Javier López

NUEVO SURCO

Javier López


El carril central

27/05/2020

Iniciamos el luto, el más largo de la historia en nuestra democracia. Tiempo para la  memoria, tiempo de homenaje a una generación que ha quedado azotada como ninguna otra por el zarpazo del Covid-19. Celebraremos el día de Castilla-La Mancha al final de la semana con crespón negro y banderas a media asta, y no será un día festivo sino de recuerdo. El duelo es necesario, dignifica el dolor y es la liturgia debida para rendir honores a los que se nos han ido. Pero además  del luto necesitaríamos ahora unidad en los objetivos. Tenemos la suerte de vivir en el espacio europeo y no en Estados Unidos. Tenemos la suerte de vivir en un espacio donde el carácter público de la sanidad sigue siendo algo incuestionable, por poner un ejemplo que nos ha tocado de lleno en la gran tragedia que hemos vivido.
Aunque hay imágenes de la factoría USA que nos pueden servir como comparativa en otros sentidos. La zona cero del drama provocado por la pandemia queda atrás, o mejor dicho, queda como quedó el espacio de las torres gemelas una vez que fueron derribadas por los terroristas en 2001.  Quien pasó por Nueva York en los años inmediatamente posteriores a los atentados recordará perfectamente el inmenso socavón acordonado con vallas metálicas. Dentro, los obreros con sus máquinas se afanaban en ir reconstruyendo algo, de alguna manera, con diligencia y según los planos establecidos por la comisión encargada de levantar de nuevo allí un rastro de civilización que salvará aquel orgullo tan herido.
Ante la dimensión de la catástrofe, en Estados Unidos se produjo el efecto de ‘cierre de filas’. Las diferencias entre demócratas y republicanos eran solamente de matiz, lo importante era colocarse todos tras el objetivo común. En nuestro país ni siquiera nos aproximamos mínimamente al cierre de filas tras una catástrofe de las dimensiones del Covid-19 a su paso por España. Los políticos escenifican sus diferencias y las amplifican para contentar a sus bases más radicales, estamos sumergidos en un tenebroso juego de la confusión donde nada es lo que parece. Los dos partidos que se sitúan en el extremo del abanico  pretenden presentarse como los mayores defensores de la Constitución. Defienden aspectos parciales de la misma con una mano pero la dan manotazos con la otra.
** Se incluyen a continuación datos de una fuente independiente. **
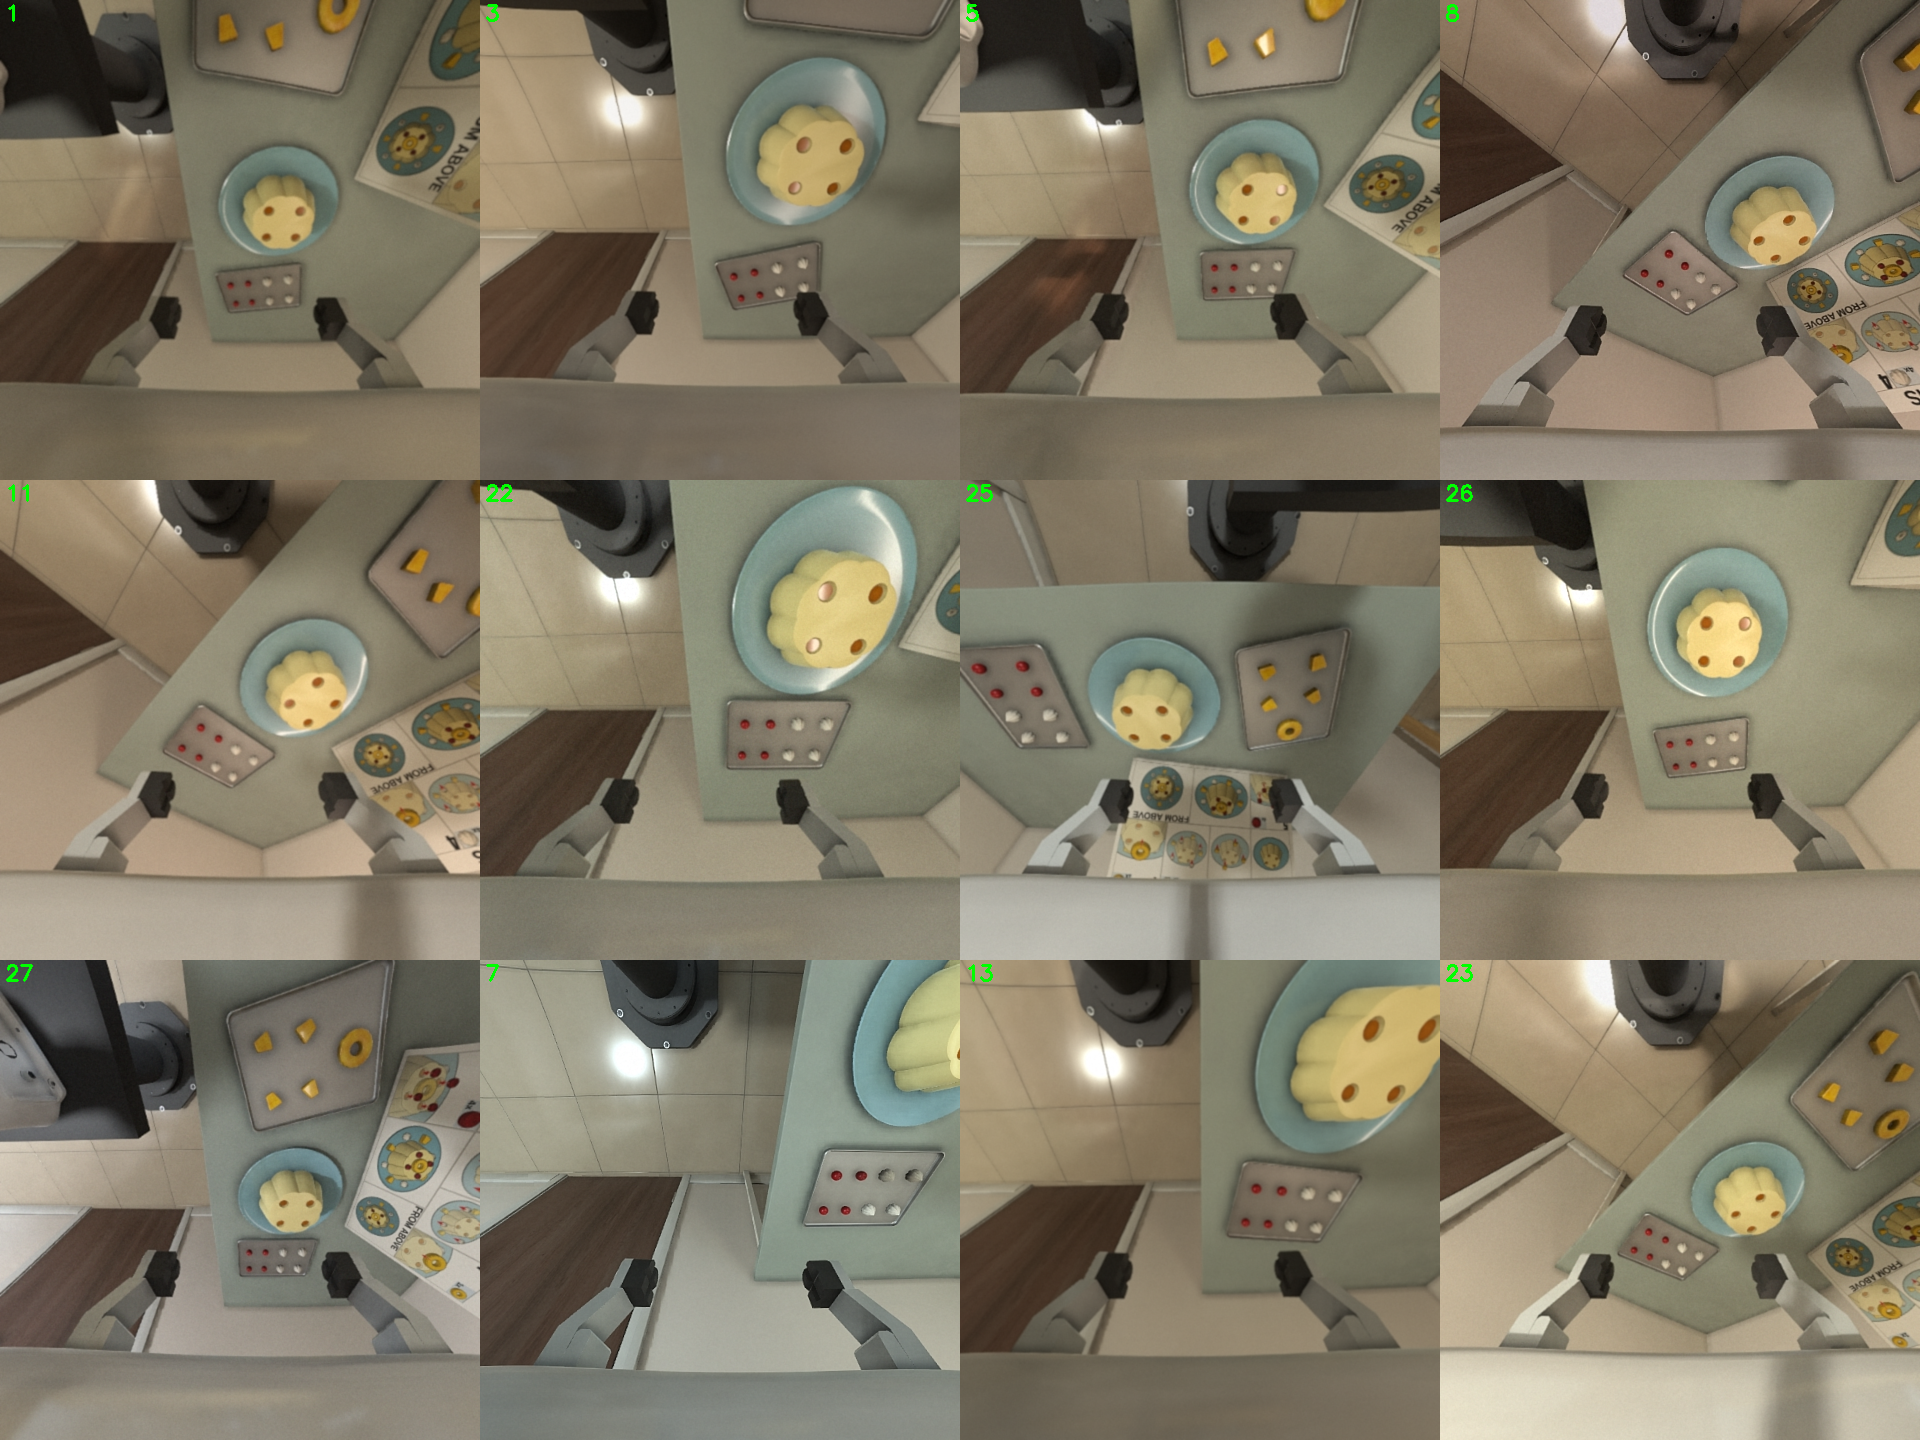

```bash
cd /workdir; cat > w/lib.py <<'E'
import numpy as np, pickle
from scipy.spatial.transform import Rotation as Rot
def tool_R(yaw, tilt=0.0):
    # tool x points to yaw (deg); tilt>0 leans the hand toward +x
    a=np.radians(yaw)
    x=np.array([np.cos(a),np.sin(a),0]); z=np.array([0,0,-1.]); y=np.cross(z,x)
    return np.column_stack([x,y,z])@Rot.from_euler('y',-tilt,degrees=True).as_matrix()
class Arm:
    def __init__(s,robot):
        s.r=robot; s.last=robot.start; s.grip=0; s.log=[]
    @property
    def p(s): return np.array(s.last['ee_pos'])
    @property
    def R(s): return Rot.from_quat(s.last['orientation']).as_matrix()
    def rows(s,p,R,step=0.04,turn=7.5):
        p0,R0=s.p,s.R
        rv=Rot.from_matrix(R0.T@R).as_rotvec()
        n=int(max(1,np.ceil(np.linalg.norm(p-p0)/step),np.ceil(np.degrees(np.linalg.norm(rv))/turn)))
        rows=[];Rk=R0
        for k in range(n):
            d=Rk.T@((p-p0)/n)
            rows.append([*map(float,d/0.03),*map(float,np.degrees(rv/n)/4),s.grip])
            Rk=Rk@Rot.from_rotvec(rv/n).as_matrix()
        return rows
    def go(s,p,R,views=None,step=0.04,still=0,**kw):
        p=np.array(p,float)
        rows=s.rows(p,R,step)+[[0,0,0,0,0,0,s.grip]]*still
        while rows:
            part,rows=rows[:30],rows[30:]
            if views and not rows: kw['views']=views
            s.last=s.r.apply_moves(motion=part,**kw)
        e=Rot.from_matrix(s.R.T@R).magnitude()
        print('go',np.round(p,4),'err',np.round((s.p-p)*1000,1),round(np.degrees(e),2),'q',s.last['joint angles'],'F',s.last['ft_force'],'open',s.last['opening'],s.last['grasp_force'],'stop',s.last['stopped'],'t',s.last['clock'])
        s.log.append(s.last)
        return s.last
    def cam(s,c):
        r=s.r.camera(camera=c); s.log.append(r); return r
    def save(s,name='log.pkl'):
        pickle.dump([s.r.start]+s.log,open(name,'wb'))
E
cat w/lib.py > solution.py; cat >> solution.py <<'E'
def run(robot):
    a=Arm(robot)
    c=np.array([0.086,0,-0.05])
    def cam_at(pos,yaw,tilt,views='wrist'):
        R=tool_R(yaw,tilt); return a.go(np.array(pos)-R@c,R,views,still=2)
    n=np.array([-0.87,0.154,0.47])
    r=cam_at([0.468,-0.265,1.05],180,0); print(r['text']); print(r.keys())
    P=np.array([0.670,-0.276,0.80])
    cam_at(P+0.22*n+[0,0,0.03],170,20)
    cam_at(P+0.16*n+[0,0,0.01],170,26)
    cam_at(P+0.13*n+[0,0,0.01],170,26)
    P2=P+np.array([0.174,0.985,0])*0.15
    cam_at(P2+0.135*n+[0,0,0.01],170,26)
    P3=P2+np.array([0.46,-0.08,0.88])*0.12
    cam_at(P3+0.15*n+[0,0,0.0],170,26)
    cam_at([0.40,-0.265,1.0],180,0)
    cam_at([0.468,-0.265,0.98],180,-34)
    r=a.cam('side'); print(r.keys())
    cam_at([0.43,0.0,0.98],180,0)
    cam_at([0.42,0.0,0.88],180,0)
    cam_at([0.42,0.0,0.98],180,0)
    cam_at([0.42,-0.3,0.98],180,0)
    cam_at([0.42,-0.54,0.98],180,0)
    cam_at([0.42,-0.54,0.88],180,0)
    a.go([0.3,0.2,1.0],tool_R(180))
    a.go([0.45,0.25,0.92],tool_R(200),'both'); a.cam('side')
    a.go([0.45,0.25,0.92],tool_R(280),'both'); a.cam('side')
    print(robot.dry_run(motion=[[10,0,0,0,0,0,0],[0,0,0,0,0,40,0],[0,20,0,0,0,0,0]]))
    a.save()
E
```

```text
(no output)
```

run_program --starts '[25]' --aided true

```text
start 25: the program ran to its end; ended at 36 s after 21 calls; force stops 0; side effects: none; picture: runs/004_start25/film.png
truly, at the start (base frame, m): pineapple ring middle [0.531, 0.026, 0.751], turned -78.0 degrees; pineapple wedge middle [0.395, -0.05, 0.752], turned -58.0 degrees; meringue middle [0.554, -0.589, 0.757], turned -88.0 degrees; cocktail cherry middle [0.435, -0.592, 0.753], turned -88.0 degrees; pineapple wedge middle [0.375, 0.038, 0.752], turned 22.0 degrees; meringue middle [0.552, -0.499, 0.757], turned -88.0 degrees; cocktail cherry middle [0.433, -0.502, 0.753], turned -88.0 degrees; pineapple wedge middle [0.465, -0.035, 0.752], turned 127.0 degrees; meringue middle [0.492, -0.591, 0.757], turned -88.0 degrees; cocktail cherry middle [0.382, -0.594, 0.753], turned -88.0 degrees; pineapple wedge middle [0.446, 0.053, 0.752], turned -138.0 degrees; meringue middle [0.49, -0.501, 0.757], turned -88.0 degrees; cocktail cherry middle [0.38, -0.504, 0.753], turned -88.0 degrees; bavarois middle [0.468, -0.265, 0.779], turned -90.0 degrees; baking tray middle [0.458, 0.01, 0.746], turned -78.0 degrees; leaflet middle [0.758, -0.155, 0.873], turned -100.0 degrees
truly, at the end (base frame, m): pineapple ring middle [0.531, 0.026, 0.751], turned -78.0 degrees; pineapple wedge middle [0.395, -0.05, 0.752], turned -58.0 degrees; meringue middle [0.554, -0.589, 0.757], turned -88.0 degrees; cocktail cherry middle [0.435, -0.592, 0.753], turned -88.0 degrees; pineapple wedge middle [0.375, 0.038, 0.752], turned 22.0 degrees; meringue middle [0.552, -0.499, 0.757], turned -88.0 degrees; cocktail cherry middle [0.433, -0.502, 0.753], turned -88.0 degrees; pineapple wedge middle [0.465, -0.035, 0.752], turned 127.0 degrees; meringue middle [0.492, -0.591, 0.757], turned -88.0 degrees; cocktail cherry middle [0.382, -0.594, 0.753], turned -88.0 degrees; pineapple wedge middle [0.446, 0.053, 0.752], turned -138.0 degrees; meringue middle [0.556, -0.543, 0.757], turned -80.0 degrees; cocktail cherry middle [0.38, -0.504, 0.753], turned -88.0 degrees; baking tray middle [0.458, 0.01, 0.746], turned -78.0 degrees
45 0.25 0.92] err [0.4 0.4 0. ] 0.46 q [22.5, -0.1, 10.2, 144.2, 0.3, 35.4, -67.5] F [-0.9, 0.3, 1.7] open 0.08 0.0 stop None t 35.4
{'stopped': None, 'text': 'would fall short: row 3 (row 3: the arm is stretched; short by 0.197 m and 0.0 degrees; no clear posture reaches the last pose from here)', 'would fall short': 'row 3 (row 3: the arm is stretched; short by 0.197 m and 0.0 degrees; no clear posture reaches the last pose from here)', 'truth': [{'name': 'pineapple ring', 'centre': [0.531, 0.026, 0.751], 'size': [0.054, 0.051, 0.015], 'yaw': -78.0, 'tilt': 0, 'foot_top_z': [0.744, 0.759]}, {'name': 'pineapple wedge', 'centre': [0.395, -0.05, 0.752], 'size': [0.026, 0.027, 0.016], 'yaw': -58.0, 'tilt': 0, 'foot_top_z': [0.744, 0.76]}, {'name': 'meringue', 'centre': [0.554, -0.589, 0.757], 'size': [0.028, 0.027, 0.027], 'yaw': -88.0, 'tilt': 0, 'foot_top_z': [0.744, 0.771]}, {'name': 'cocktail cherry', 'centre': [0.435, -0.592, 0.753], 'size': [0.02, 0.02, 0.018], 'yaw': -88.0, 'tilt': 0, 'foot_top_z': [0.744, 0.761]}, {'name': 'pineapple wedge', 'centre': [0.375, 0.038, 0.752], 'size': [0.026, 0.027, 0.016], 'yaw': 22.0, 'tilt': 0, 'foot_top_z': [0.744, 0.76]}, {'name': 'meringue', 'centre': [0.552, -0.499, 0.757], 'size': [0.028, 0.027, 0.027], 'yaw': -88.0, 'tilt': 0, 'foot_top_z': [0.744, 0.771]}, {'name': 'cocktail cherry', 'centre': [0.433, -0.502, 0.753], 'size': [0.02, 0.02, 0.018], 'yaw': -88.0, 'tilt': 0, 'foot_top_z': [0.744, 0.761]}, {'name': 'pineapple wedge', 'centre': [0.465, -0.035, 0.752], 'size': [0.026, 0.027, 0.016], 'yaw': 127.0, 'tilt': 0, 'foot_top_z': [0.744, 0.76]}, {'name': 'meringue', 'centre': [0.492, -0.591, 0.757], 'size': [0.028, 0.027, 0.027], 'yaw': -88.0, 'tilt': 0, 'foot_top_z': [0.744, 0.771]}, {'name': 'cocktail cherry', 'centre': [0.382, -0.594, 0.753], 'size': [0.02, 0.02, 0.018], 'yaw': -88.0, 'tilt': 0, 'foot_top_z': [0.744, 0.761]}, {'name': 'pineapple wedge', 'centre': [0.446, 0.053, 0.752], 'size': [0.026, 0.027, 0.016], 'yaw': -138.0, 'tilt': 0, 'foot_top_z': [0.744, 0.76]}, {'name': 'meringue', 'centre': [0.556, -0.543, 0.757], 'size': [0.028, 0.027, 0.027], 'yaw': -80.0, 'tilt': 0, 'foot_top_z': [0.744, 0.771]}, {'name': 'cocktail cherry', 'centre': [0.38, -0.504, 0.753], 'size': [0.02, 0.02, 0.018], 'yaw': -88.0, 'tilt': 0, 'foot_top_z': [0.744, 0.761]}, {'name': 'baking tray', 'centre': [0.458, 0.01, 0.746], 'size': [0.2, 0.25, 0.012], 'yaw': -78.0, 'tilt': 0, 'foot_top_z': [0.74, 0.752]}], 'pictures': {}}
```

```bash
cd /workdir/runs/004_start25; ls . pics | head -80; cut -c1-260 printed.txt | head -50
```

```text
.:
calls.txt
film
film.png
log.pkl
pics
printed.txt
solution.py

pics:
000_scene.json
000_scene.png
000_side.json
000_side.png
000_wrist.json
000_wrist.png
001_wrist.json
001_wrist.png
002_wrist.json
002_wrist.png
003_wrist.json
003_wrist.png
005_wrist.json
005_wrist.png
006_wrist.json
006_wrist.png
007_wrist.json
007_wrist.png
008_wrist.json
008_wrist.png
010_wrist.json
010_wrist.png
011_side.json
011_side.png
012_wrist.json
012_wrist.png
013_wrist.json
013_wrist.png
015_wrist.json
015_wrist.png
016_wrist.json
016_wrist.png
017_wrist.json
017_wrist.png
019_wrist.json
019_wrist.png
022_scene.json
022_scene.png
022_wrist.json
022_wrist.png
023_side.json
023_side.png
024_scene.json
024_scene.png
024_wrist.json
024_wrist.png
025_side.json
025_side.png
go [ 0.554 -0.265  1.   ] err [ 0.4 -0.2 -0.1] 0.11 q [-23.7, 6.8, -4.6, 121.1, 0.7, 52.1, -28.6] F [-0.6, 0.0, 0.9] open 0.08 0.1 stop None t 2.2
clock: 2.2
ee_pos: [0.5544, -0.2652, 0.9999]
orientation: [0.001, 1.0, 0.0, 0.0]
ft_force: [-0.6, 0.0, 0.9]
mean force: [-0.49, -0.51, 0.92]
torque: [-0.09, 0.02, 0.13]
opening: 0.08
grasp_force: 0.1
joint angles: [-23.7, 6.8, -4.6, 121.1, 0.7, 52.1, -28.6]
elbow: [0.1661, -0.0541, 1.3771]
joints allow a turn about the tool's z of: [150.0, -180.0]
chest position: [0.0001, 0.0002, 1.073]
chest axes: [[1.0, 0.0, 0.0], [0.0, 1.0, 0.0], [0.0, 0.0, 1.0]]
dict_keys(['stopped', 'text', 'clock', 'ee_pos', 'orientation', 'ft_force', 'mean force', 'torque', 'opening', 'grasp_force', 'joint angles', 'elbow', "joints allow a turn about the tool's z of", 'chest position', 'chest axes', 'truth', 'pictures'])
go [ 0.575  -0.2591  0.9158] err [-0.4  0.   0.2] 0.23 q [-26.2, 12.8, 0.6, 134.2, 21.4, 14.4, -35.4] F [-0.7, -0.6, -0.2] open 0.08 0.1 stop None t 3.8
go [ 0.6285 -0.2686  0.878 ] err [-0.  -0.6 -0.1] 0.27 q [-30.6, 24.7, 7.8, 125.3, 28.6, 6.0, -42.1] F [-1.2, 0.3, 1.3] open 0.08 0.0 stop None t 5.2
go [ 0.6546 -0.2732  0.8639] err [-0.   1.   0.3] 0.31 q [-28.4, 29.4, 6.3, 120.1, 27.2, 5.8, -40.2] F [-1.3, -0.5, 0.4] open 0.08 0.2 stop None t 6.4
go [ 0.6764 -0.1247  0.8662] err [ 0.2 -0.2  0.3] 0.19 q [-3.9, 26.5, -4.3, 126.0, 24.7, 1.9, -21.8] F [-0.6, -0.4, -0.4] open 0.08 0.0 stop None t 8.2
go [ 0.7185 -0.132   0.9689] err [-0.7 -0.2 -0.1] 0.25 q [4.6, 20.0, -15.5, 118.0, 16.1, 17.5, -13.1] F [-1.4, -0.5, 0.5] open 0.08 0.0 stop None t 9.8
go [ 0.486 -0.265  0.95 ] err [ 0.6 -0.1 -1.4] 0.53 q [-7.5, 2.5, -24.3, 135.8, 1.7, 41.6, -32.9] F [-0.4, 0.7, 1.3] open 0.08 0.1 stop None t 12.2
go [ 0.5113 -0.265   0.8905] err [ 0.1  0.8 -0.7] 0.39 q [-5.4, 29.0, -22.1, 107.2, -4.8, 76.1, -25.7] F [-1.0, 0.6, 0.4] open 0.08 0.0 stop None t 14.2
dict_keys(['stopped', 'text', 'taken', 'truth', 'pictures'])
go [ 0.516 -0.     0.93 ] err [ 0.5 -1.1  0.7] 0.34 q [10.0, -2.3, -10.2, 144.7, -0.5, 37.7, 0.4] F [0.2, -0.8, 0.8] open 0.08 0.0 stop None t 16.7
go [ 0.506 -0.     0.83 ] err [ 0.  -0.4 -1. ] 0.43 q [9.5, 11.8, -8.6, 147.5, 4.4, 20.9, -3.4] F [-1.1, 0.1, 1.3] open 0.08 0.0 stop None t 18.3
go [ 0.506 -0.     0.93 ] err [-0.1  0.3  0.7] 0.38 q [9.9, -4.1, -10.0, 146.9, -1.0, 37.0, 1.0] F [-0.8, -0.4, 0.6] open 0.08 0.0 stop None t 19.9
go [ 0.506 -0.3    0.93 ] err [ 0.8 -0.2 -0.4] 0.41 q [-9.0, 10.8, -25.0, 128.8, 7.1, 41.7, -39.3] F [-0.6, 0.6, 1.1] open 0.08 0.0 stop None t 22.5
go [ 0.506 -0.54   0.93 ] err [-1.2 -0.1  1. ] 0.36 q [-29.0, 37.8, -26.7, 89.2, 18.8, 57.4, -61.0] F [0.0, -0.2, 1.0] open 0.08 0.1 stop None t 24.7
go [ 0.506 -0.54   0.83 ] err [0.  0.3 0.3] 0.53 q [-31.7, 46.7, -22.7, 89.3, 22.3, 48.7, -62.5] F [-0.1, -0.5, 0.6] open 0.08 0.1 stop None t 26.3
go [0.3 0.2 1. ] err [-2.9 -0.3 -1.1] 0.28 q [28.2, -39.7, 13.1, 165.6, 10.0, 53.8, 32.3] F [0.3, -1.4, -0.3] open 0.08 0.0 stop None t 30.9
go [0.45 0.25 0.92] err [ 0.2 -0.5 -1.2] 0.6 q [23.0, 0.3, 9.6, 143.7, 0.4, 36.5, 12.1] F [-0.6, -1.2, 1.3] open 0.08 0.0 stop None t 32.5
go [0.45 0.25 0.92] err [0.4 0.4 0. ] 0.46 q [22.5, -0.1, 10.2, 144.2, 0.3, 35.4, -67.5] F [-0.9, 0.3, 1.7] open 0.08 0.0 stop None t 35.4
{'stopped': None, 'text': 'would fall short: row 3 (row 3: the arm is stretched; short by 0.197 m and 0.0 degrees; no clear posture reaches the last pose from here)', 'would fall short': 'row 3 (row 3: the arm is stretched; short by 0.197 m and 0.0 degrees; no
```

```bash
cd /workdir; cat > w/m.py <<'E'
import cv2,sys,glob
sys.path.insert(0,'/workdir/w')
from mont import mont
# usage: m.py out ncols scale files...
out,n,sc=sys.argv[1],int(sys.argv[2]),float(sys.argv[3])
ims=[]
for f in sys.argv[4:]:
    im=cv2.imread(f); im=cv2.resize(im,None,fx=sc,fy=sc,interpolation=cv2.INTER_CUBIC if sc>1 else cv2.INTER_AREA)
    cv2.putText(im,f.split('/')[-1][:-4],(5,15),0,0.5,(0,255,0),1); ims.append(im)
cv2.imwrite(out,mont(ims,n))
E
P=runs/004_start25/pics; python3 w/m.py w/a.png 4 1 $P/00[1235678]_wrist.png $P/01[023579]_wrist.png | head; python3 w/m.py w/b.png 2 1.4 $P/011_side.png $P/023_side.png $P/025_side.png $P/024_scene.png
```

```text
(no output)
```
A un partidos que, rectificando el rumbo de los últimos meses, adopta una posición de Estado se le tacha de veleta y traidor. El presidente del Gobierno pacta en secreto nada menos que la derogación de todo el entramado laboral con los herederos de un partido que hasta antes de ayer daba cobertura ideológica a una banda terrorista. ¿En que mundo vivimos?. Es impensable así cualquier atisbo de cierre de filas, ni siquiera de una mínima unidad.
Así difícilmente vamos a conseguir levantar algo sobre el socavón que se nos ha quedado. Habría que apelar a un gran pacto de Estado sobre la base de los valores de la Constitución. Pero necesitaríamos personas que sepan tender esos puentes, abrir espacios amplios. Durante esta crisis hemos visto políticos de diferente signo que están en ese perfil:  Emiliano García-Page, José Luis Martínez Almeida, Margarita Robles o Alberto Núñez Feijóo. A cualquiera de ellos se le ve con capacidad y ánimo  para ponerse detrás de nuestra bandera conjuntamente, ser los abanderados  encabezando la manifestación del decoro público y la autoestima nacional. Promoviendo un gran cierre de filas para liderar un proceso de reconstrucción. Necesitamos un grupo de políticos con amplitud de miras y diferentes ideologías que cojan nuestra bandera común y la libren de usos particularistas. Porque la bandera, al final, es la representación de unos valores que hoy en España siguen compartiendo más del ochenta por ciento de los españoles. Valores esenciales que son la columna vertebral del pacto constitucional de 1978: la unidad del país con un reconocimiento muy amplio de su diversidad, la economía de mercado con un fuerte componente social y de solidaridad, y la defensa de las libertades públicas e individuales. Eso es lo que representa nuestra bandera, la que fuimos capaces de poner en pie en 1978.  Lo demás son efusiones sentimentales o identitarias cuando no apelaciones al odio  o a la apropiación indebida de un símbolo de todos. Necesitamos que esos mismos políticos de mirada amplia habiliten un gran carril central por donde intentar salir del socavón que hoy ni siquiera alcanzamos a medir en toda su amplitud.